Il peut se dérouler dans le cadre d’une convention citoyenne sur la pandémie et la reconstruction du monde après celle-ci. De nombreux jeunes ont des problèmes de santé mentale, de violence domestique, etc. Nous devons les écouter. Peut-être que confiner tout le monde était le bon choix, mais j’ai le sentiment que nous n’avons pas vraiment ouvert le débat.

Quel genre de vie vaut la peine d’être vécue et pour combien de temps? Je ne connais pas la réponse, mais le processus de délibération inclusif manque selon moi. Nous avons juste supposé que les experts avaient les compétences requises. Pourtant, ils ne savent pas tout.

De nombreux titres de livres en ce moment sont assez sombres quant à l’avenir de la démocratie. Ce pessimisme vous empêche-t-il de dormir?

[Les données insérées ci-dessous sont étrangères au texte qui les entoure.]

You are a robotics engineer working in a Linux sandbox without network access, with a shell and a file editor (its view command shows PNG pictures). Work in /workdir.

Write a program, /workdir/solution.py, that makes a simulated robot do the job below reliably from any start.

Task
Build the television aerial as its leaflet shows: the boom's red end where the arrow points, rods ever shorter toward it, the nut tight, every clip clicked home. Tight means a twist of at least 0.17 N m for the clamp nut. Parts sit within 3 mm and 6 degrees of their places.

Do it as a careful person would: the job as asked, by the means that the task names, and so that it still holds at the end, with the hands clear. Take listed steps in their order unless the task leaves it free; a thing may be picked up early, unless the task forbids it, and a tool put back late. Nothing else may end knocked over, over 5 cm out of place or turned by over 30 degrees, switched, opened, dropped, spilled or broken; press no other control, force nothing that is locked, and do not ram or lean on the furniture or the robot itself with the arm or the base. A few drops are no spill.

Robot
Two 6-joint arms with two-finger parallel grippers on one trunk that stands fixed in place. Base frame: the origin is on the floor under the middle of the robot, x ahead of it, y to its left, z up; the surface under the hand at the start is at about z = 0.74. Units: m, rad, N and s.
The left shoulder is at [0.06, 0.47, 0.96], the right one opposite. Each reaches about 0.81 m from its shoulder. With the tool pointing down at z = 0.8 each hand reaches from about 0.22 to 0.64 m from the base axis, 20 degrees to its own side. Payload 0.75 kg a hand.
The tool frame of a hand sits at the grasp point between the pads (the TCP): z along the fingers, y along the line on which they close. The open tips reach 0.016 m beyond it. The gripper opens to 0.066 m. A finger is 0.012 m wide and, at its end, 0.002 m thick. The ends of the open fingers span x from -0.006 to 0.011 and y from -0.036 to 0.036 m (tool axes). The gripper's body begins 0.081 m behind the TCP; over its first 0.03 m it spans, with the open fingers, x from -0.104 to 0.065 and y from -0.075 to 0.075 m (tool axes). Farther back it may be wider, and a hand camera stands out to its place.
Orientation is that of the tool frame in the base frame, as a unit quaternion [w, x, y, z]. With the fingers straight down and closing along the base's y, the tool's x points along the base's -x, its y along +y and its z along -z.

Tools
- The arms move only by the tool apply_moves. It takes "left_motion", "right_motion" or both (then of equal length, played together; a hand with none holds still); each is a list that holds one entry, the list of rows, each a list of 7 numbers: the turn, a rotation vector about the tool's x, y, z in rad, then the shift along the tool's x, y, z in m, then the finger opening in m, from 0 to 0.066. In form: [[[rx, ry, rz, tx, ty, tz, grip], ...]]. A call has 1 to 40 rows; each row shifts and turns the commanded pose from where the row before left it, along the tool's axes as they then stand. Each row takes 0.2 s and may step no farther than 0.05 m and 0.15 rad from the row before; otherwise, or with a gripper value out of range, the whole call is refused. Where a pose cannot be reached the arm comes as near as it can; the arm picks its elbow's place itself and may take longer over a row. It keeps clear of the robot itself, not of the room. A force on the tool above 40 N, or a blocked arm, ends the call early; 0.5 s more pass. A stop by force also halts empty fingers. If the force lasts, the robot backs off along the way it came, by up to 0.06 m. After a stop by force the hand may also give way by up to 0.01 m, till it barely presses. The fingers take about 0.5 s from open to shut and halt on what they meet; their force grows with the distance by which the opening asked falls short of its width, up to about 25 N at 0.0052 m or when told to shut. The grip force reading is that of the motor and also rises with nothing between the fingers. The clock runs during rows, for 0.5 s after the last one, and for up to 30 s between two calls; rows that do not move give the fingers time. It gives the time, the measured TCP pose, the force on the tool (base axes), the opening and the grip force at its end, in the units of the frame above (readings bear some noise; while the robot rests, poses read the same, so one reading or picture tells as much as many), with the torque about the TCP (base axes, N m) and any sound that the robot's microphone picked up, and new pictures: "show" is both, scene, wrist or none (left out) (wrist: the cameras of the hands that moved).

Eh bien, je n’en reviens pas de ce qui se passe aux États-Unis. Je ne suis pas cynique, mais je suis très inquiète. Le parti républicain semble avoir renoncé à la démocratie en tant que telle. Son objectif est juste de gagner, et c’est très dangereux.

Mais je pense aussi que la démocratie et le désir d’autonomie sont toujours sources de motivation: on le voit en Biélorussie ou en Pologne, où les femmes manifestent contre les restrictions au droit à l’avortement. Les gens veulent la liberté et savent que c’est via des processus démocratiques qu’ils peuvent s’en rapprocher le plus.